The human intestine has the powerful ability to renew itself and recover from damage. Intestinal stem cells (ISCs), lodged in pockets of tissue called crypts, generate the cells that continuously repopulate the intestinal lining. Even the stem cells themselves have a safety net: when they’re damaged, healthy replacements appear in less than a week.

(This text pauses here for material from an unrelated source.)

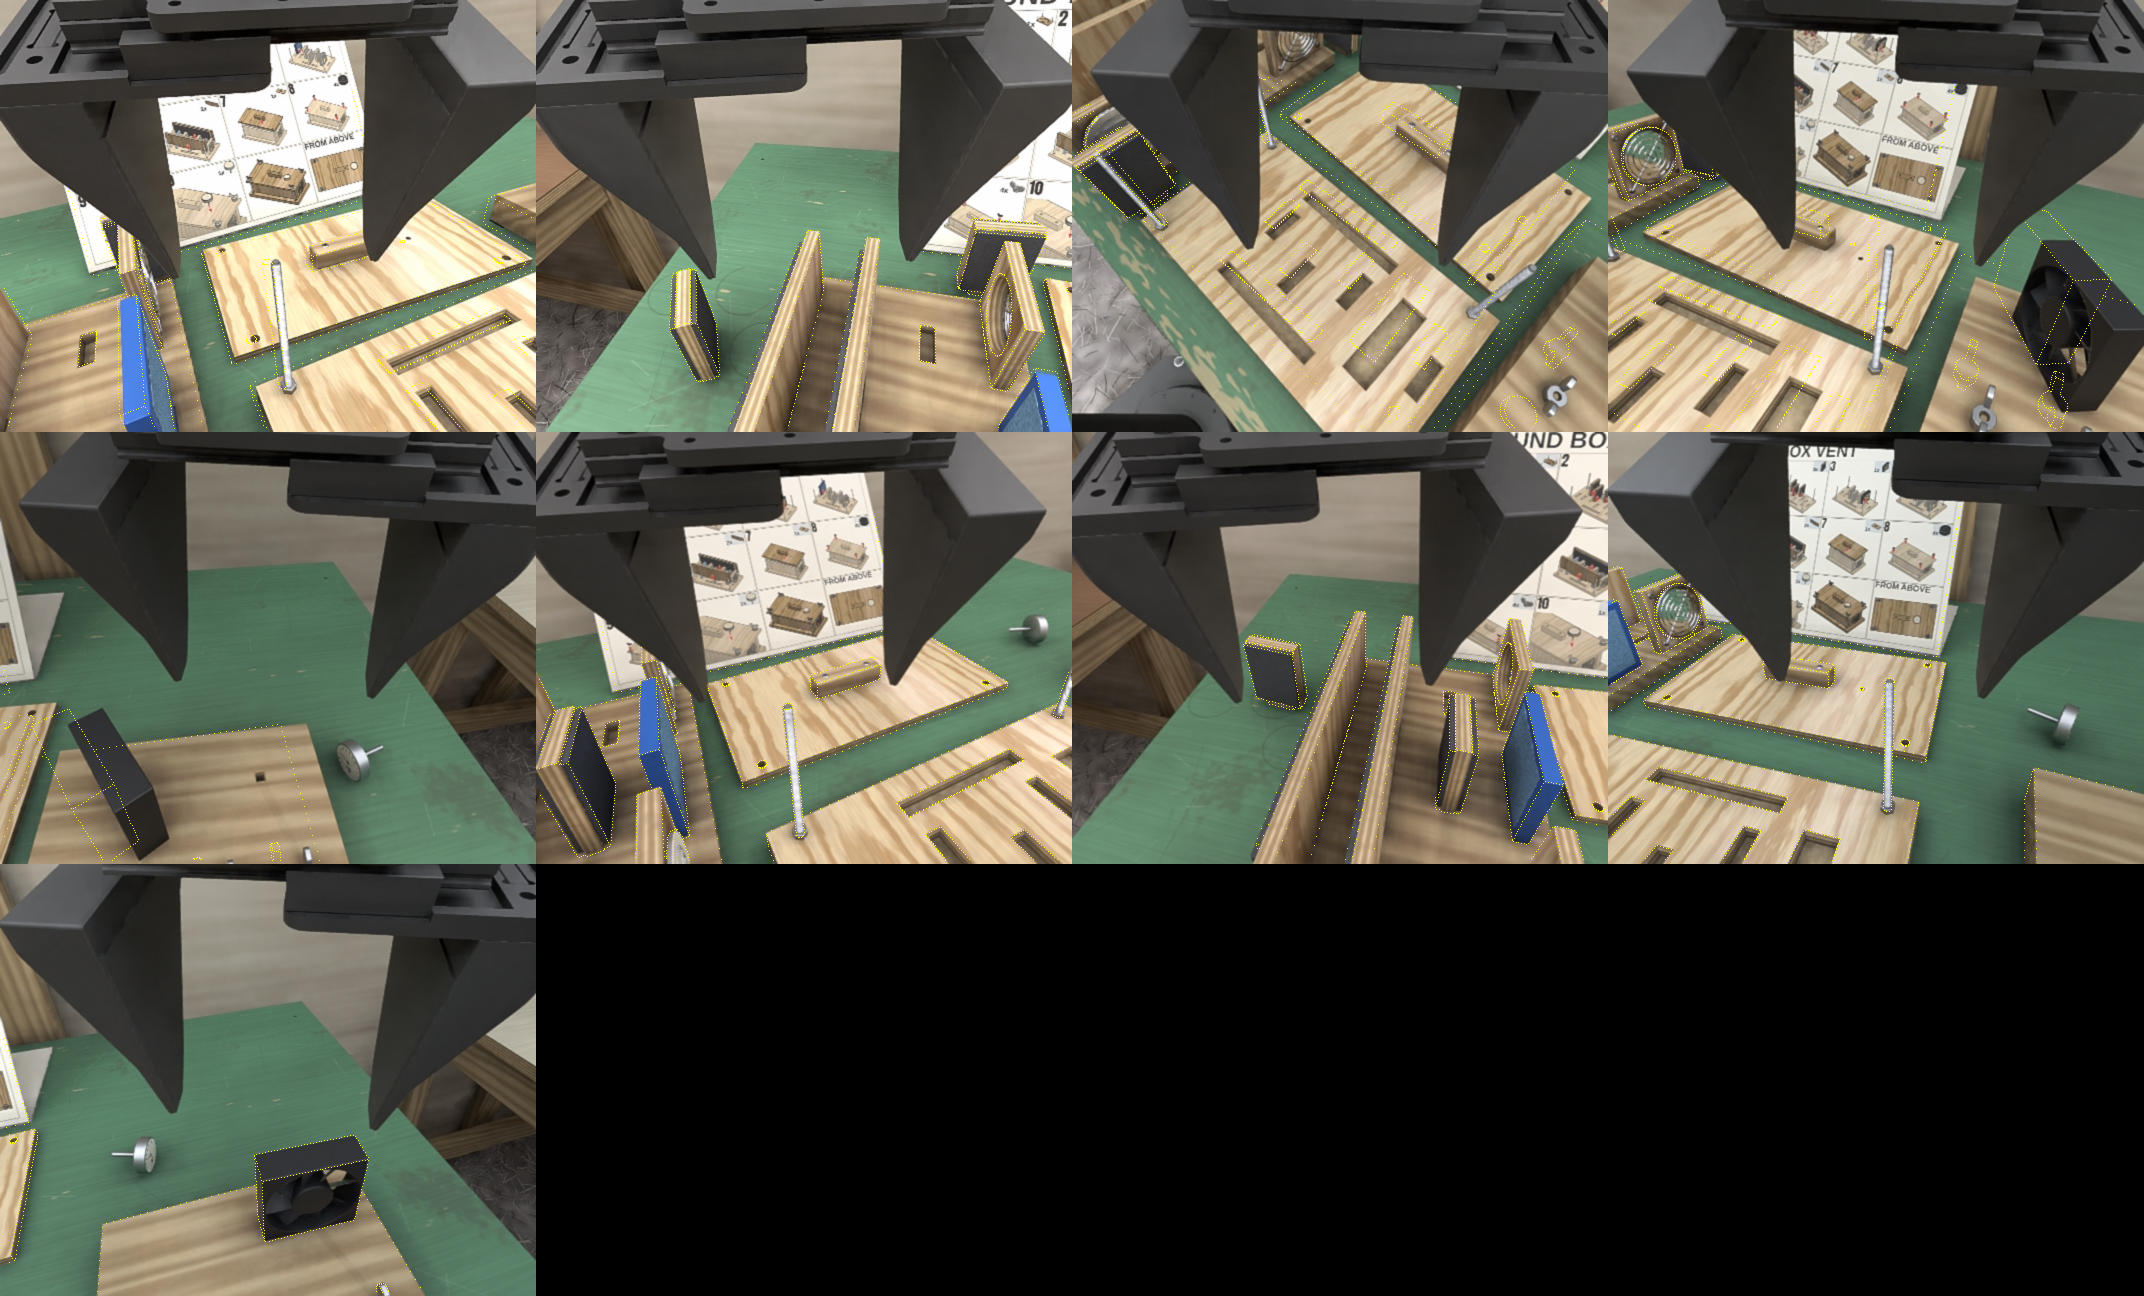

For years, scientists have debated how the ISCs’ re-emergence occurs. Some have thought that the intestine keeps a pool of ISCs on reserve – a kind of backup-backup supply – to replenish the front-line ISCs that have been lost. Others have thought that something more complicated is happening: The ISCs give rise to more specialized, or “differentiated,” offspring – daughter cells that form the inner lining of the intestine. When the ISCs are damaged, the daughter cells reverse course and “de-differentiate,” reverting into the ISCs from which they arose.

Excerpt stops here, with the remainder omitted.